When to use: When a business process spans multiple services and needs coordinated rollback if any step fails.
Implementation:
// Saga orchestrator for order fulfillment
// Order -> Payment -> Inventory -> Shipping
interface SagaStep {
name: string;
execute: (context: SagaContext) => Promise<void>;
compensate: (context: SagaContext) => Promise<void>;
}
interface SagaContext {
orderId: string;
customerId: string;
items: OrderItem[];
total: number;
// Accumulated state from previous steps
paymentId?: string;
reservationId?: string;
shipmentId?: string;
}
const orderFulfillmentSaga: SagaStep[] = [
{
name: "processPayment",
execute: async (ctx) => {
const payment = await paymentService.charge({
orderId: ctx.orderId,
amount: ctx.total,
customerId: ctx.customerId,
});
ctx.paymentId = payment.id;
},
compensate: async (ctx) => {
if (ctx.paymentId) {
await paymentService.refund(ctx.paymentId);
}
},
},
{
name: "reserveInventory",
execute: async (ctx) => {
const reservation = await inventoryService.reserve({
orderId: ctx.orderId,
items: ctx.items,
});
ctx.reservationId = reservation.id;
},
compensate: async (ctx) => {
if (ctx.reservationId) {
await inventoryService.release(ctx.reservationId);
}
},
},
{
name: "createShipment",
execute: async (ctx) => {
const shipment = await shippingService.create({
orderId: ctx.orderId,
items: ctx.items,
customerId: ctx.customerId,
});
ctx.shipmentId = shipment.id;
},
compensate: async (ctx) => {
if (ctx.shipmentId) {
await shippingService.cancel(ctx.shipmentId);
}
},
},
];
async function executeSaga(
steps: SagaStep[],
context: SagaContext
): Promise<void> {
const completedSteps: SagaStep[] = [];
for (const step of steps) {
try {
console.log(`Executing saga step: ${step.name}`);
await step.execute(context);
completedSteps.push(step);
} catch (error) {
console.error(`Saga step "${step.name}" failed:`, error);
// Compensate in reverse order
for (const completedStep of completedSteps.reverse()) {
try {
console.log(`Compensating: ${completedStep.name}`);
await completedStep.compensate(context);
} catch (compensateError) {
// Log compensation failure for manual intervention
console.error(
`CRITICAL: Compensation for "${completedStep.name}" failed:`,
compensateError
);
await alertOps({
type: "saga_compensation_failure",
saga: "orderFulfillment",
step: completedStep.name,
orderId: context.orderId,
error: compensateError,
});
}
}
throw new SagaFailedError(step.name, error as Error);
}
}
}
Why: Distributed transactions across services are impractical (two-phase commit doesn't scale). Sagas provide an alternative: a sequence of local transactions with compensating actions for rollback. If payment succeeds but inventory reservation fails, the saga refunds the payment automatically.
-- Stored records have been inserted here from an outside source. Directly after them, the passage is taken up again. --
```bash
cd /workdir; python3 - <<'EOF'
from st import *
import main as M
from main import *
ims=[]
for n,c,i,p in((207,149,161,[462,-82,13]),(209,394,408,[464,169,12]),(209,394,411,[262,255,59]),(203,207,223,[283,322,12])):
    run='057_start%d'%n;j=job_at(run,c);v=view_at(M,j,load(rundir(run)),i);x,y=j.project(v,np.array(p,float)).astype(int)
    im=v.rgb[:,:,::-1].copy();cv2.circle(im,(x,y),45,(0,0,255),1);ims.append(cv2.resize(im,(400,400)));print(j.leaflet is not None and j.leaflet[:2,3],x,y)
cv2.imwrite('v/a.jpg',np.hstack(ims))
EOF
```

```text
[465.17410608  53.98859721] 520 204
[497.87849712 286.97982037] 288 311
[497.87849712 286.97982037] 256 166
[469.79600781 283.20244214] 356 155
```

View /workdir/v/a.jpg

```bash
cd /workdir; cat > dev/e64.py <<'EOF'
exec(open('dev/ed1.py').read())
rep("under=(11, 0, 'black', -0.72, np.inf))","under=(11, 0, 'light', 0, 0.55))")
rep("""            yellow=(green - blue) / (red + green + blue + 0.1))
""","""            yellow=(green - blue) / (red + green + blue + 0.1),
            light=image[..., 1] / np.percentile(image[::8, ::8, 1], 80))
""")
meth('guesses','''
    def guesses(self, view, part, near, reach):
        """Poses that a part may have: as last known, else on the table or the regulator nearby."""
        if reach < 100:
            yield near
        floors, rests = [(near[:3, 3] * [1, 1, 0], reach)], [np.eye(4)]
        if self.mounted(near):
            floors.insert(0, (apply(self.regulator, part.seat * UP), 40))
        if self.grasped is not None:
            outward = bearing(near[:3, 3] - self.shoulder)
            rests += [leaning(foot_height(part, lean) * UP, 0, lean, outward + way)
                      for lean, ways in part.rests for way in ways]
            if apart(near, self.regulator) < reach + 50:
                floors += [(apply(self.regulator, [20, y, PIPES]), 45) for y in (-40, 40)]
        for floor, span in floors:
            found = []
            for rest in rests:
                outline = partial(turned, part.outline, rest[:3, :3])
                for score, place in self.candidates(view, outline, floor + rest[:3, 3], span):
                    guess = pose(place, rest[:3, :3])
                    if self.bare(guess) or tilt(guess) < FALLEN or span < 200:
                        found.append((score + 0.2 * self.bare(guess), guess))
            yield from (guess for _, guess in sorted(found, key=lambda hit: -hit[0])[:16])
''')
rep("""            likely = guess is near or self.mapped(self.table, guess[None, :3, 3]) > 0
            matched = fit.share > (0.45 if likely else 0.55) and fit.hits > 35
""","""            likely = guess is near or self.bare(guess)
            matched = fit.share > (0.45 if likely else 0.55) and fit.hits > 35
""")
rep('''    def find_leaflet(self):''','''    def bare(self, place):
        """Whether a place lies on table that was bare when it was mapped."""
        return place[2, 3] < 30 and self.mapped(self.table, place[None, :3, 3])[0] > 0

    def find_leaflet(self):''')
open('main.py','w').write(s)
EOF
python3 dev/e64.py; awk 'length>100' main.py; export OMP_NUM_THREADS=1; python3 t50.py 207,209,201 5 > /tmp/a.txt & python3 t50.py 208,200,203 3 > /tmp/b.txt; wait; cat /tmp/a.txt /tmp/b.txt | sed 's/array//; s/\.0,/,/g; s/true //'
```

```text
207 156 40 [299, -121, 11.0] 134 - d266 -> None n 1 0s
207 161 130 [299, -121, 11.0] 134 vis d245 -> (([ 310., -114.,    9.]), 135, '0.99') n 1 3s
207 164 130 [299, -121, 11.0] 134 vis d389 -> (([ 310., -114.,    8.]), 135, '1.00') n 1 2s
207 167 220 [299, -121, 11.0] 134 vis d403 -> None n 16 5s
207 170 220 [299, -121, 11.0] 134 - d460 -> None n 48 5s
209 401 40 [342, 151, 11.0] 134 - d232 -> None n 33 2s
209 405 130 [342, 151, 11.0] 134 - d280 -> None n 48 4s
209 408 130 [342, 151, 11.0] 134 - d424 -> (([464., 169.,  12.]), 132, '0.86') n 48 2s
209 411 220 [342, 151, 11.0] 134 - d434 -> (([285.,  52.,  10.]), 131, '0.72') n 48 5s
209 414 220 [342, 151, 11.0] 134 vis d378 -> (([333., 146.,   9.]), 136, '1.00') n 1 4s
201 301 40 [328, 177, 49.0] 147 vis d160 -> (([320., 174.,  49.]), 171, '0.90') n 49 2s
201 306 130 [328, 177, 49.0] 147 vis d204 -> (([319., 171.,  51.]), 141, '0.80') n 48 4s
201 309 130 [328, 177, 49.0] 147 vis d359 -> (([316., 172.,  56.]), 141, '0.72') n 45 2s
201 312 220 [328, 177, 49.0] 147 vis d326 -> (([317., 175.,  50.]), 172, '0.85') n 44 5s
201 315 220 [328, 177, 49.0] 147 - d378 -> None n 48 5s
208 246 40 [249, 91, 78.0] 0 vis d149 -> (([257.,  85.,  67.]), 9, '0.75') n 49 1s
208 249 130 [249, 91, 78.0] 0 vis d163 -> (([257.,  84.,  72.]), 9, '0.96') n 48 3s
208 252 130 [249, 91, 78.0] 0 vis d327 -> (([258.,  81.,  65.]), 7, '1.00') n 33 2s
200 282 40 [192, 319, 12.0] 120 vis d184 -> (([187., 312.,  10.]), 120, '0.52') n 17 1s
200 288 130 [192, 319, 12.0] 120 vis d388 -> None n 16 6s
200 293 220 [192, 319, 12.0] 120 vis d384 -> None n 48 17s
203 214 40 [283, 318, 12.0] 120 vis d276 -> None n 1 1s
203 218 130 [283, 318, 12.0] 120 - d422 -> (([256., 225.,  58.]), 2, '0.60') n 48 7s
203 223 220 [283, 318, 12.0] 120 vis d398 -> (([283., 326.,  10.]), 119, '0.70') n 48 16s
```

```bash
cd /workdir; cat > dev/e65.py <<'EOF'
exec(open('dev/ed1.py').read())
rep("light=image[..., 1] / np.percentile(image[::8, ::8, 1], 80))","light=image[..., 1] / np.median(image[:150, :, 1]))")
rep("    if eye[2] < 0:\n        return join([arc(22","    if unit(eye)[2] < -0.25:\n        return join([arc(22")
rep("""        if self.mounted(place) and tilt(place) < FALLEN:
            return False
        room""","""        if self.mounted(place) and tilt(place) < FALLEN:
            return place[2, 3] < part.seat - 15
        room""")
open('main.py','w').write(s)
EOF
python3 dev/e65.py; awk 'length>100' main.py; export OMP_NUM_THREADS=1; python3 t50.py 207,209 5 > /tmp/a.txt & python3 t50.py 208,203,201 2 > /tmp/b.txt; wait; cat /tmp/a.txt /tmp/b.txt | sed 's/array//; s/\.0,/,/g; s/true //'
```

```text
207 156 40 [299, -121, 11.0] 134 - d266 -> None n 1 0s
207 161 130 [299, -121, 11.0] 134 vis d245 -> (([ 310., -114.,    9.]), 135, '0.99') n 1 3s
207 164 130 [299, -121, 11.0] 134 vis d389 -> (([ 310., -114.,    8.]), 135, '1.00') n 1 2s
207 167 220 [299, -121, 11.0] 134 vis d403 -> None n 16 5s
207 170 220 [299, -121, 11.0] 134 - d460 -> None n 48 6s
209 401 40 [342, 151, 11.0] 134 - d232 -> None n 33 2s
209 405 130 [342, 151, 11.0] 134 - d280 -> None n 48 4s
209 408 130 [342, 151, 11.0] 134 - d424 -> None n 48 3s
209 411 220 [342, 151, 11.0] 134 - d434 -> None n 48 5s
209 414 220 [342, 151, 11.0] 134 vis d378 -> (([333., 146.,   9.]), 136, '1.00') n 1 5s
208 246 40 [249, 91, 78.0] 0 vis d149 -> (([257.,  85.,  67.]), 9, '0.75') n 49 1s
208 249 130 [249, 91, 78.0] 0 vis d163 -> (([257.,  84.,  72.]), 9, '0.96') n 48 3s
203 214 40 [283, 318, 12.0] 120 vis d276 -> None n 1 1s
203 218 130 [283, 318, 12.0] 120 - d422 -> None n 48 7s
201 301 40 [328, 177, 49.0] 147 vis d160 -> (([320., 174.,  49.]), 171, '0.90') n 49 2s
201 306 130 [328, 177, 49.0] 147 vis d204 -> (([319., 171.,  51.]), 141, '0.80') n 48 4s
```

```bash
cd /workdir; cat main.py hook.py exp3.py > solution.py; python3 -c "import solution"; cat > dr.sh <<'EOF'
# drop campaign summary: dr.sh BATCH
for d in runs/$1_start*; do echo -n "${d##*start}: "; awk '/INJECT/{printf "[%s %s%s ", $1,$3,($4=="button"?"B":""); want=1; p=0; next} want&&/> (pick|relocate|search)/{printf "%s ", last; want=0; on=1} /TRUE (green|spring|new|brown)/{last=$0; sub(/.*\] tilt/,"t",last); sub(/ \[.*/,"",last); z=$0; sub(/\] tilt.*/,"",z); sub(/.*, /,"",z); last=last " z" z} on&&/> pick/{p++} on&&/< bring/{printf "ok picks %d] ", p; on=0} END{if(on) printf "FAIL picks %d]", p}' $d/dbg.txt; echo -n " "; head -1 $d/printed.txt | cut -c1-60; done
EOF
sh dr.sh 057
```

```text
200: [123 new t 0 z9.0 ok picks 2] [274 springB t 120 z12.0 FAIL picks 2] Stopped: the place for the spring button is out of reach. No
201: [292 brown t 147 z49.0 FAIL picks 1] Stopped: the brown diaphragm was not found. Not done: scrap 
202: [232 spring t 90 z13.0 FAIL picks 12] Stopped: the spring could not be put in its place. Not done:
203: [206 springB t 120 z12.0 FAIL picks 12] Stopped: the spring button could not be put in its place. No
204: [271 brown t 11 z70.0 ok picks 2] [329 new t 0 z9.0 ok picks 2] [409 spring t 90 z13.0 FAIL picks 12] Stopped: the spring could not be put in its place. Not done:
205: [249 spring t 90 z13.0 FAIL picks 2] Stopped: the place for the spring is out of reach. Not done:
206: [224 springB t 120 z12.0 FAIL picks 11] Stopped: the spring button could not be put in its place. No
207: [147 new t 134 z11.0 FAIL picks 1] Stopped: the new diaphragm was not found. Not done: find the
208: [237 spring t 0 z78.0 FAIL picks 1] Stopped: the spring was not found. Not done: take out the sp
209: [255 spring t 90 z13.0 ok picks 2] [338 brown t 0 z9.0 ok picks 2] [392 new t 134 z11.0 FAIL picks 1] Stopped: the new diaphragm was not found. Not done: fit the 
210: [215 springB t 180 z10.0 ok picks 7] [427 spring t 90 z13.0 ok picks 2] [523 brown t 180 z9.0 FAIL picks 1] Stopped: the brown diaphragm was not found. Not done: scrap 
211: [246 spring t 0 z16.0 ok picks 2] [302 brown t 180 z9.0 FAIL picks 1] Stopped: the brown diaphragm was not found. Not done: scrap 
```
When to use: Every event-driven system needs a strategy for messages that cannot be processed.
Implementation:
// SQS dead letter queue handling pattern
import { SQSClient, SendMessageCommand, ReceiveMessageCommand } from "@aws-sdk/client-sqs";
// Configure main queue with DLQ
const queueConfig = {
RedrivePolicy: JSON.stringify({
deadLetterTargetArn: process.env.DLQ_ARN,
maxReceiveCount: 3, // Move to DLQ after 3 failed processing attempts
}),
};
// DLQ monitoring and replay
async function monitorDLQ(): Promise<void> {
const messages = await sqs.send(new ReceiveMessageCommand({
QueueUrl: process.env.DLQ_URL,
MaxNumberOfMessages: 10,
WaitTimeSeconds: 20,
MessageAttributeNames: ["All"],
}));
if (messages.Messages && messages.Messages.length > 0) {
// Alert operations team
await alertOps({
type: "dlq_messages",
count: messages.Messages.length,
queue: "order-events-dlq",
sample: messages.Messages[0].Body,
});
}
}
// Replay DLQ messages back to the main queue
async function replayDLQMessages(
count: number,
filter?: (msg: Record<string, unknown>) => boolean
): Promise<{ replayed: number; skipped: number }> {
let replayed = 0;
let skipped = 0;
for (let i = 0; i < count; i++) {
const response = await sqs.send(new ReceiveMessageCommand({
QueueUrl: process.env.DLQ_URL,
MaxNumberOfMessages: 1,
WaitTimeSeconds: 0,
}));
const message = response.Messages?.[0];
if (!message) break;
const body = JSON.parse(message.Body!);
if (filter && !filter(body)) {
skipped++;
continue;
}
// Replay to main queue
await sqs.send(new SendMessageCommand({
QueueUrl: process.env.MAIN_QUEUE_URL,
MessageBody: message.Body!,
MessageAttributes: message.MessageAttributes,
}));
// Delete from DLQ
await sqs.send(new DeleteMessageCommand({
QueueUrl: process.env.DLQ_URL,
ReceiptHandle: message.ReceiptHandle!,
}));
replayed++;
}
return { replayed, skipped };
}
Why: Dead letter queues capture messages that fail processing after all retries. Without DLQs, failed messages block the queue or are silently dropped. DLQ monitoring catches bugs (malformed events, missing handlers). Replay tooling recovers from transient issues (downstream service outage) without data loss.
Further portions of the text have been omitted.